Preparing bread for me is not a regular task, it has almost spiritual meaning. Bread is probably one of the first foods that our ancestors prepared and when I make bread, I feel like I travel back in time - to the roots. Many times people ask me why I make bread when I can buy it, like, it's not worth it to make it at home, you lose time, make mess in the kitchen. How can I explain the feeling that when I knead the bread dough I almost meditate and when I bake the bread and that awesome smell spreads, my senses are satisfied, my kids are happy and can't wait to get the bread from the oven. I wish every home smells like that from time to time, honestly.

So, these bread buns are one of the best I've made, so soft inside, aromatic, so tasty, perfect in every way. Adding egg to bread is new to me and it was a real hit, improves the taste, the texture and gives a better surface and color.

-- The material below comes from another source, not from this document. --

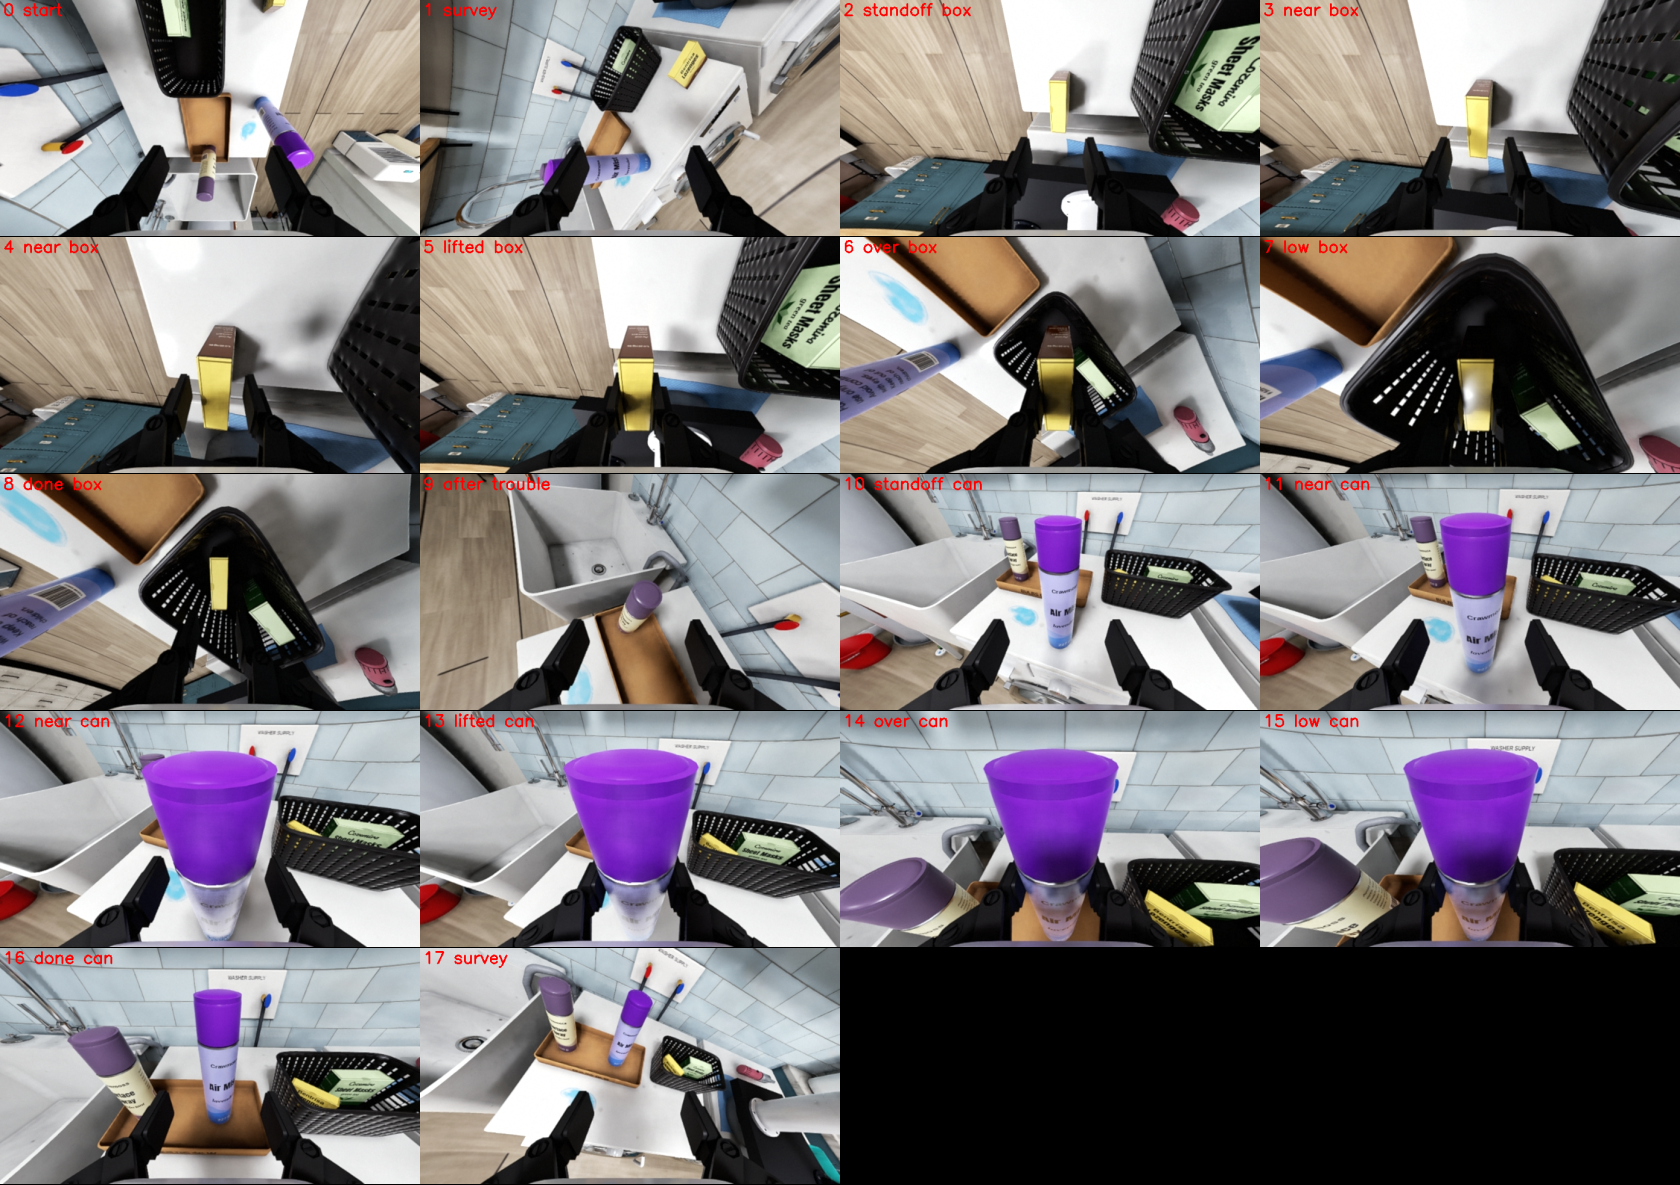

  • 1/2 cube yeast (20 g or 1 sachet dry yeast)
  • 300 ml of warm water
  • 1 teaspoon sugar
  • 1 tablespoon melted butter
  • 1 beaten egg
  • about 550 g of flour
  • 1 teaspoon salt

Preparing the buns:

  1. First knead the dough: dissolve the yeast in the water with the sugar, leave for 10 minutes. 
  2. Then add the butter, the beaten egg (leave some of the egg for coating), salt and gradually add the flour. Knead a soft non-stick dough, form a ball and let it rise for about 1 hour. 
  3. After 1 hour, knead dough shortly and leave it for another half an hour.
  4. Then divide it into 4 balls, place them on a baking tray, coat them with beaten egg and leave them to rise for 1 hour. 
  5. Then, bake them at 190 C degrees (370 F) until they turn golden. 
  6. The buns are as soft as cotton on the inside and slightly crunchy on the outside, one of the tastiest I've ever made.